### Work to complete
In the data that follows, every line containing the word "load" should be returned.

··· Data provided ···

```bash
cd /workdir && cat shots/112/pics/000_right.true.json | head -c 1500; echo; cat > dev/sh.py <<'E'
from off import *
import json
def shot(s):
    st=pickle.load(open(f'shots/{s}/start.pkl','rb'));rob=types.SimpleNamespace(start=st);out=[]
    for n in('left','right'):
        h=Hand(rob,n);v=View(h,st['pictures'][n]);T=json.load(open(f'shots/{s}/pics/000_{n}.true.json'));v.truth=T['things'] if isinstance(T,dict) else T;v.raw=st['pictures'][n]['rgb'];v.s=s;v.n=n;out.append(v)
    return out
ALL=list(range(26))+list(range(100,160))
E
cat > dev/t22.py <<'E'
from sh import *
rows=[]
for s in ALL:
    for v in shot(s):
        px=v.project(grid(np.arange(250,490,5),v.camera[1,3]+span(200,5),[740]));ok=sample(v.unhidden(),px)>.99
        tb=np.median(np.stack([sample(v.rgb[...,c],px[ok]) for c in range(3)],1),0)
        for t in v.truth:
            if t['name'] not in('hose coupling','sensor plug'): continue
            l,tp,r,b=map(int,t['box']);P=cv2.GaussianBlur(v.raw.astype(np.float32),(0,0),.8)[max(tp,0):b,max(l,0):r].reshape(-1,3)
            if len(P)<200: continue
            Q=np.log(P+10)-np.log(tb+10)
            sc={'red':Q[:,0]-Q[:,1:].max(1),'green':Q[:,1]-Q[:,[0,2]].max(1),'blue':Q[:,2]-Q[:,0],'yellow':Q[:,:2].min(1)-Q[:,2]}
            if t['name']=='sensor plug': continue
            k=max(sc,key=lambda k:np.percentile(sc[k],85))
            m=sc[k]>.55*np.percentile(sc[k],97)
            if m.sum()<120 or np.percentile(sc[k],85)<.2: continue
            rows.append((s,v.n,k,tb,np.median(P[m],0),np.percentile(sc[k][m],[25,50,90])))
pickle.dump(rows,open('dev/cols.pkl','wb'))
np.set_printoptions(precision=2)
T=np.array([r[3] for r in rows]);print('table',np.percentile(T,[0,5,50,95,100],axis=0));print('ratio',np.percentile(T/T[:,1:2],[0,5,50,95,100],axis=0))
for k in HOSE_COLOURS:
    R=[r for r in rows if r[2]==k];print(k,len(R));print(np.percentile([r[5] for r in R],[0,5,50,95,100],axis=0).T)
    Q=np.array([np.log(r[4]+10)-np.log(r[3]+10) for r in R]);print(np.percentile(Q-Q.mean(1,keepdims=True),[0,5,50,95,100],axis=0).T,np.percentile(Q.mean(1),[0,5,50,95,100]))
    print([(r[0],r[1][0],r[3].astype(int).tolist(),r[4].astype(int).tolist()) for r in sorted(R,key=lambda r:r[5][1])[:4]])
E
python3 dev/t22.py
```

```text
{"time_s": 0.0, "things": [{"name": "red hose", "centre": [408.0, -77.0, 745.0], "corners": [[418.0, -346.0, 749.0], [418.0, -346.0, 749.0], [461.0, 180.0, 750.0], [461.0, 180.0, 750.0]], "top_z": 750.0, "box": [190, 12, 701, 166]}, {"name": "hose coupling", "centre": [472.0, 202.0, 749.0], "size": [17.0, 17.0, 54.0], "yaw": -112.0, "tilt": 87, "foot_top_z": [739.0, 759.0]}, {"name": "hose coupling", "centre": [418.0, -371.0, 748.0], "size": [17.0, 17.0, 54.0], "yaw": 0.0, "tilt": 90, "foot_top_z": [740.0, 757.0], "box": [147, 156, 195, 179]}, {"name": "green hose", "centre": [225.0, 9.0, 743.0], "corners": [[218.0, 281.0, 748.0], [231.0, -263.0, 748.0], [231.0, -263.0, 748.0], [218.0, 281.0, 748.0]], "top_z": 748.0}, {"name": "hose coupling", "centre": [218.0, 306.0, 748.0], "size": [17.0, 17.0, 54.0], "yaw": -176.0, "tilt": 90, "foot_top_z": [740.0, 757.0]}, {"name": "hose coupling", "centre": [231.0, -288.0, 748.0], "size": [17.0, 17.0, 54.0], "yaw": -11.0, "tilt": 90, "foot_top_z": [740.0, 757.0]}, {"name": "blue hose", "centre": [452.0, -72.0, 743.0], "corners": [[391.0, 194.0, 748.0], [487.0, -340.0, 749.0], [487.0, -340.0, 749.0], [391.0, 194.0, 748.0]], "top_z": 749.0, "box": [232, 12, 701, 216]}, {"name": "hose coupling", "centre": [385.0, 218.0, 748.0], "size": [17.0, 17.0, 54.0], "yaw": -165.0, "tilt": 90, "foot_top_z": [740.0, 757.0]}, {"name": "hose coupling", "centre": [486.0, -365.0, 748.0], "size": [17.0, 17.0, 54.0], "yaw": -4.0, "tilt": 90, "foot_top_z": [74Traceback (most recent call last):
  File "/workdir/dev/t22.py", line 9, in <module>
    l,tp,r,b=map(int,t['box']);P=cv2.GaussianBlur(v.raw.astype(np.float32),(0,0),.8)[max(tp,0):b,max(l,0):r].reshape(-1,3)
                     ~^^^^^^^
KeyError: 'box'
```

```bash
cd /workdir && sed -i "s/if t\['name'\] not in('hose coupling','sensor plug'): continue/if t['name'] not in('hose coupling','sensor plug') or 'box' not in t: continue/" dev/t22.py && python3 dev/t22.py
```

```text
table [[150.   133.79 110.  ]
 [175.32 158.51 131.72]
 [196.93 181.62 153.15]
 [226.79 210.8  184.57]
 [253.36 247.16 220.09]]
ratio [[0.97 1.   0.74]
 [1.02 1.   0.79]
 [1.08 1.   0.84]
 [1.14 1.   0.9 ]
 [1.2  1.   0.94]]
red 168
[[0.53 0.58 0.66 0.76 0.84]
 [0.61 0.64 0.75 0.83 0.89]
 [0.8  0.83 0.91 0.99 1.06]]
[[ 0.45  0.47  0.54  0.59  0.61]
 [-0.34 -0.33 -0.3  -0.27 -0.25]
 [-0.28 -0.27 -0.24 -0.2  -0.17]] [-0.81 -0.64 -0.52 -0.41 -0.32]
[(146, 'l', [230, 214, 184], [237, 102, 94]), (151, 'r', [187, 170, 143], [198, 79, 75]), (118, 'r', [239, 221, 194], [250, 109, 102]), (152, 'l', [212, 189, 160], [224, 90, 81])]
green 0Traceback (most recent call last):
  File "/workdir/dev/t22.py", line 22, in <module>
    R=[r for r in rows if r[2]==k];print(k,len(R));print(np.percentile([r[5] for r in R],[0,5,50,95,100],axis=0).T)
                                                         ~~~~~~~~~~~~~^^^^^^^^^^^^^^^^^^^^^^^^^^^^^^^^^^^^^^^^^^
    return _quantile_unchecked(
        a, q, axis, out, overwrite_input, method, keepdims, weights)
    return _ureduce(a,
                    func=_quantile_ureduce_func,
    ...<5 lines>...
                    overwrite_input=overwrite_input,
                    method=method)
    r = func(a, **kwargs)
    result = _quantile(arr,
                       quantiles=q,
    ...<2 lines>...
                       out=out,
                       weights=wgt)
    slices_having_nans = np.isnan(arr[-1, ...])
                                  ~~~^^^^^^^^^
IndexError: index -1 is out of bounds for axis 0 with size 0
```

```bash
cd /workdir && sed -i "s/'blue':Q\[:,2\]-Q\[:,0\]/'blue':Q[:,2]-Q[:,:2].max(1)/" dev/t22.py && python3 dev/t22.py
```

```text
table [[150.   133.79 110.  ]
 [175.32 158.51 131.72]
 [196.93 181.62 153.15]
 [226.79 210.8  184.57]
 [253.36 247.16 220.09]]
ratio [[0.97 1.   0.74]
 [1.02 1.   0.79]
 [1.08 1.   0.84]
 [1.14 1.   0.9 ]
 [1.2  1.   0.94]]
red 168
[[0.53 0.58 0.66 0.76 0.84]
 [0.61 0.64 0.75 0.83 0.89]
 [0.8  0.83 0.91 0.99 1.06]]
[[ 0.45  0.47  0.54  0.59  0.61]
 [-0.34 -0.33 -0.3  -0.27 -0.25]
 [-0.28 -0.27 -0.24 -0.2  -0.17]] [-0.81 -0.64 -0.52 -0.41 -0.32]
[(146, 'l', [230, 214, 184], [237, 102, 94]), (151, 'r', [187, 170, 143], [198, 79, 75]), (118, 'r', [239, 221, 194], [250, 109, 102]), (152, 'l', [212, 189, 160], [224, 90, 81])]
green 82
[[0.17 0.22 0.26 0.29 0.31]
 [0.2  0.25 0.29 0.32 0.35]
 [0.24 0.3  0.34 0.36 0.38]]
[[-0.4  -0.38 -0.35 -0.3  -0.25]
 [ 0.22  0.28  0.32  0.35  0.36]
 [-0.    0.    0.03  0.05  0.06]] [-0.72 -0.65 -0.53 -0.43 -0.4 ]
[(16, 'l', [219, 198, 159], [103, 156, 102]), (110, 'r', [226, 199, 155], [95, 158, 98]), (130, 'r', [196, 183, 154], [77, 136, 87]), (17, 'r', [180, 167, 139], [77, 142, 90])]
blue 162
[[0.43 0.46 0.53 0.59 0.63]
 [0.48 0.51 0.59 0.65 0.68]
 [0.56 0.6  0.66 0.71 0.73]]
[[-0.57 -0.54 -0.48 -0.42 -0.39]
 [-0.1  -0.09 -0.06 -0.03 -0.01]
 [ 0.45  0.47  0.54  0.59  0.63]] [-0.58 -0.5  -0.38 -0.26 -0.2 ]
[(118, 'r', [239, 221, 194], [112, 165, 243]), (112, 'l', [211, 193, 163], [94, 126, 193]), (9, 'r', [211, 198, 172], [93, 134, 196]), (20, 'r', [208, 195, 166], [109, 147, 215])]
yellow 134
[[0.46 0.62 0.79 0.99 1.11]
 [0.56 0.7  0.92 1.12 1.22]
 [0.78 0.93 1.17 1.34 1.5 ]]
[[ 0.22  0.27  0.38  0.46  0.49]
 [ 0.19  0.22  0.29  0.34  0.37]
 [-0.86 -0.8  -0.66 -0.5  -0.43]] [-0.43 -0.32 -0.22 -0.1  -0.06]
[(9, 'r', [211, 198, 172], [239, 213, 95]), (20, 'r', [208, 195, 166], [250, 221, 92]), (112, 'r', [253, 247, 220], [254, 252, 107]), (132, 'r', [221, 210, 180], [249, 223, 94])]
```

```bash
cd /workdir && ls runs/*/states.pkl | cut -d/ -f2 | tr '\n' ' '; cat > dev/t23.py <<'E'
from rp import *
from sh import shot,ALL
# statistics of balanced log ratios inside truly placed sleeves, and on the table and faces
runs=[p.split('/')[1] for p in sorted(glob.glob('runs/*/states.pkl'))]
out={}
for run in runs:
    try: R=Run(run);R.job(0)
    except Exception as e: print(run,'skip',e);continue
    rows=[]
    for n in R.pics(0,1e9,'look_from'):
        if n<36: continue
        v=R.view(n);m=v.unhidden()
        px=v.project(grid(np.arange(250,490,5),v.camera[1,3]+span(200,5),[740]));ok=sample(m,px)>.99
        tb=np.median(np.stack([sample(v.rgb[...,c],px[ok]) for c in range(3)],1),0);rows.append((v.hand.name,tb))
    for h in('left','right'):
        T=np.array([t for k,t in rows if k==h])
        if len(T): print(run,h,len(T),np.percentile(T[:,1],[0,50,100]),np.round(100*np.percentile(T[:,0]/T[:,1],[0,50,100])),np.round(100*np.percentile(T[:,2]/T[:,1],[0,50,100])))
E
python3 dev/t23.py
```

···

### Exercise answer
    st=pickle.load(open(f'shots/{s}/start.pkl','rb'));rob=types.SimpleNamespace(start=st);out=[]
        h=Hand(rob,n);v=View(h,st['pictures'][n]);T=json.load(open(f'shots/{s}/pics/000_{n}.true.json'));v.truth=T['things'] if isinstance(T,dict) else T;v.raw=st['pictures'][n]['rgb'];v.s=s;v.n=n;out.append(v)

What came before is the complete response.